Chicken Soba Noodle Salad
Oct 24, 2024SERVES: 2
SKILL: EASY
Ingredients
1 large chicken breast, skin off
150g dried soba noodles
1 tbsp peanut oil
1 cup red cabbage, finely shredded
1 carrot, grated
1/2 red capsicum, thinly sliced
50g snowpeas, thinly sliced
Sauce:
1 tbsp soy sauce
1 tsp sesame oil
1 tsp honey
1 garlic clove, crushed
Method:
1. Place chicken in a saucepan, cover with cold water. Bring to the boil over high heat. Reduce heat to low and simmer for 4 minutes or until almost cooked through.

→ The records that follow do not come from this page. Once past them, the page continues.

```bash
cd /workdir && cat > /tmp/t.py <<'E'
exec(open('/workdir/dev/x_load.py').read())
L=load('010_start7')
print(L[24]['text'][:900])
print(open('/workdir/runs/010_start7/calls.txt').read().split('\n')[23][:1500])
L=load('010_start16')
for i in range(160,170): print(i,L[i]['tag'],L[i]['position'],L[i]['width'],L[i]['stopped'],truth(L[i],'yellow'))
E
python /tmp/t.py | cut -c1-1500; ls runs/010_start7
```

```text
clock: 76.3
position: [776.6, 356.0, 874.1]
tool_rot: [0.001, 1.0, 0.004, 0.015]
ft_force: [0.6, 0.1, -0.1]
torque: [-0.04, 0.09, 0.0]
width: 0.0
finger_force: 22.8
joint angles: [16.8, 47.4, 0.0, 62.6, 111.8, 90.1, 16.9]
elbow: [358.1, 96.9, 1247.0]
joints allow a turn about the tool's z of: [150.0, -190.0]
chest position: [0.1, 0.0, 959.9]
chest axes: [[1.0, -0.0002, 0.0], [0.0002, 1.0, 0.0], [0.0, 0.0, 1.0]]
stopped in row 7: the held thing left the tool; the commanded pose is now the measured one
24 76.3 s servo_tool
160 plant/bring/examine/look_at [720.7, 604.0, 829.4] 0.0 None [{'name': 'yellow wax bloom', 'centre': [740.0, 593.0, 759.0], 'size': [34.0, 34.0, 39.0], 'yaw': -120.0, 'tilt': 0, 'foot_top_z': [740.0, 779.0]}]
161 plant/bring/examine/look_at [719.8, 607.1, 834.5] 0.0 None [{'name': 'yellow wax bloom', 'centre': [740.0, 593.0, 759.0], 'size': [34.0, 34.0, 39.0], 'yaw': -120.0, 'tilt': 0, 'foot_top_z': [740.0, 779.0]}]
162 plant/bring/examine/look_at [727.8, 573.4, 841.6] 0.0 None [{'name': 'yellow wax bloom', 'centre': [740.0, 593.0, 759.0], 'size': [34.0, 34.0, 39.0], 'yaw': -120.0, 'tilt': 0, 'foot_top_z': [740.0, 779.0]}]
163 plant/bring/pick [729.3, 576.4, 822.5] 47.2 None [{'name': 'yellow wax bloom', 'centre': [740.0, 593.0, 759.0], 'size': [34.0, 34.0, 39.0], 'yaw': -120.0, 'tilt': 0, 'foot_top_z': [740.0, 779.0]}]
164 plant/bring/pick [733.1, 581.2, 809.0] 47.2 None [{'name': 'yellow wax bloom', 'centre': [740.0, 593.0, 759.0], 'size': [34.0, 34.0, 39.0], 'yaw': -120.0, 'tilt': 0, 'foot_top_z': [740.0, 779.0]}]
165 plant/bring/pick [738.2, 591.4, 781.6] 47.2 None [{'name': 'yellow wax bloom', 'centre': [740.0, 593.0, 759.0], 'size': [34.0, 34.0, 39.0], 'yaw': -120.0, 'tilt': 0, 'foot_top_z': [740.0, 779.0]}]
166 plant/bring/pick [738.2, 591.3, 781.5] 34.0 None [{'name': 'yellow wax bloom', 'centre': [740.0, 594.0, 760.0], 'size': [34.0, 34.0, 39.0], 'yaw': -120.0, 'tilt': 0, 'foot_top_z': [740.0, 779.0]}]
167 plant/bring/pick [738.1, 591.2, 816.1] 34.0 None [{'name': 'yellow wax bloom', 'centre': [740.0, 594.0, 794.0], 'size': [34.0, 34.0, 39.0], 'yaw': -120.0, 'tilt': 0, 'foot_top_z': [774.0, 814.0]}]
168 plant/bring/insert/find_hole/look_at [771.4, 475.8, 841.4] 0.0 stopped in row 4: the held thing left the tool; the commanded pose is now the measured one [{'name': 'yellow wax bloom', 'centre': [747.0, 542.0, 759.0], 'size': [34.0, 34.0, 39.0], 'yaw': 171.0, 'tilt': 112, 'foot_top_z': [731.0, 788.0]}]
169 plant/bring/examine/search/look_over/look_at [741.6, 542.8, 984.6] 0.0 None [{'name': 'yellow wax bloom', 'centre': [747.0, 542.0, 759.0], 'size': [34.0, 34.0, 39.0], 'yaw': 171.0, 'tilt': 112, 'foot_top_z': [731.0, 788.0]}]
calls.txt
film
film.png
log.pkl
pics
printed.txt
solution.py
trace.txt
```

2. While the chicken is cooking, in another saucepan place the noodles in a large saucepan of boiling water for 3 to 4 minutes or until tender. Drain. Transfer to a large bowl. Add oil. Toss to coat.
3. Remove the chicken from heat. Stand, covered, for 10 minutes. This ensures the chicken is completely cooked through.
4. Add in your prepared vegetables into the bowls with the noodles.
5. Transfer chicken to a chopping board and shred, using two forks. Add chicken to the noodle and vegetables mix.
*Keep the cooking liquid for stock (freeze or store in the fridge in a jar for up to 2 days).
6. Place all the sauce ingredients into a small jar, put the lid and shake until combined. Pour over the noodle mix and gently toss until combined. Serve and enjoy!
NB: This salad is best kept as leftovers without the dressing, so store them separately in the fridge until ready to eat.